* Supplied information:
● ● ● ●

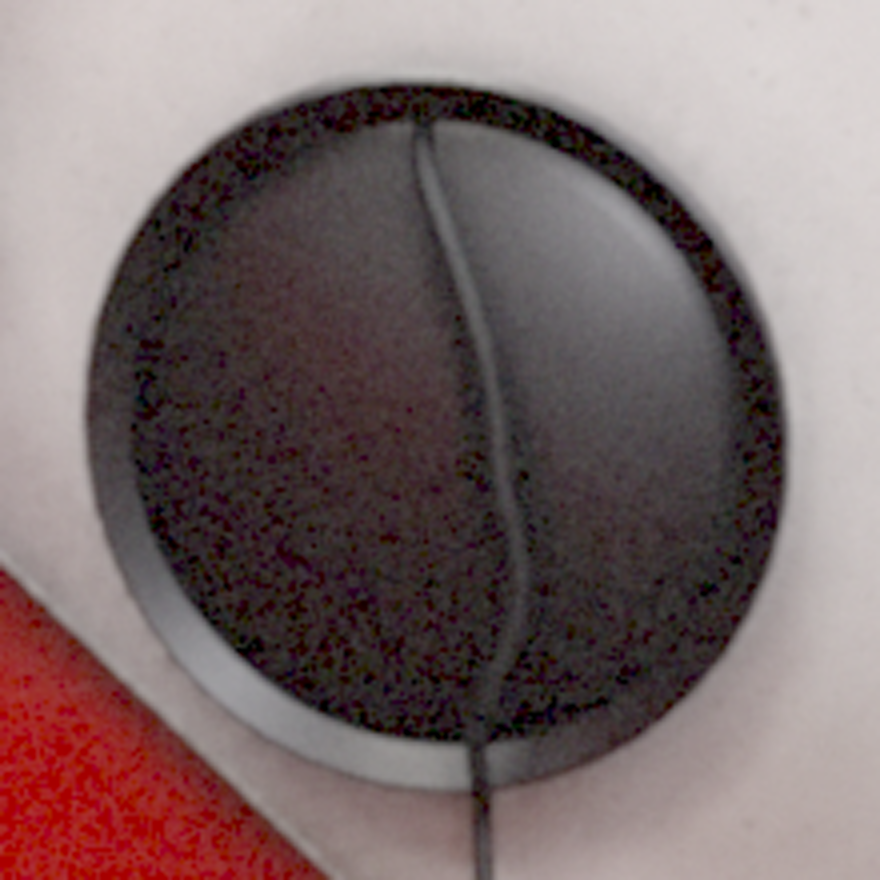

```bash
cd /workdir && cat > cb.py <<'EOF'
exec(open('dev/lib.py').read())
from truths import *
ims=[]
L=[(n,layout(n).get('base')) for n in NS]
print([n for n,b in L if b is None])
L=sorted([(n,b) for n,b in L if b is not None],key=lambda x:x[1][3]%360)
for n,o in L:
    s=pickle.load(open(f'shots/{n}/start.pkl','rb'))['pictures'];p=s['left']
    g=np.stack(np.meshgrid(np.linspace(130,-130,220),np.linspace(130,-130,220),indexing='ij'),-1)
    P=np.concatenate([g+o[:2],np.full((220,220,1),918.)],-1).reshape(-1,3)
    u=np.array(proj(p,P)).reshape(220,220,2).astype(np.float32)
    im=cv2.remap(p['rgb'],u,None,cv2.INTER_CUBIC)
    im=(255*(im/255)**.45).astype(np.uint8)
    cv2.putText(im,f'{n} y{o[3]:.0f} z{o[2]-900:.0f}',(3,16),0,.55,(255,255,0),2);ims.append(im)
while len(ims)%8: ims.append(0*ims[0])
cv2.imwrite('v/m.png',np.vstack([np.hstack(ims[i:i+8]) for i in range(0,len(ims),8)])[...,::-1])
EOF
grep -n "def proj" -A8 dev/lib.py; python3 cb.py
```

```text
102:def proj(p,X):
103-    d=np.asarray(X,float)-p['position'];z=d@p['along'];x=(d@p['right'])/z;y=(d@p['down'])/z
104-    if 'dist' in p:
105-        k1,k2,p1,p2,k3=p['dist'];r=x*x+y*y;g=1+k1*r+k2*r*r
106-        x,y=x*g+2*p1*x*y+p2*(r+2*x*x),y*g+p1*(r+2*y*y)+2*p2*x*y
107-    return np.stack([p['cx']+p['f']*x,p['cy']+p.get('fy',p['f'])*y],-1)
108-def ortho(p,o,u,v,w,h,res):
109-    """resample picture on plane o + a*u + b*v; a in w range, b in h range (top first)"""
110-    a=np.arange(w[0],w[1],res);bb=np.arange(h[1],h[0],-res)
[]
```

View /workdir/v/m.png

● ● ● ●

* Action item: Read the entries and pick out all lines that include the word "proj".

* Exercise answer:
    u=np.array(proj(p,P)).reshape(220,220,2).astype(np.float32)
grep -n "def proj" -A8 dev/lib.py; python3 cb.py
102:def proj(p,X):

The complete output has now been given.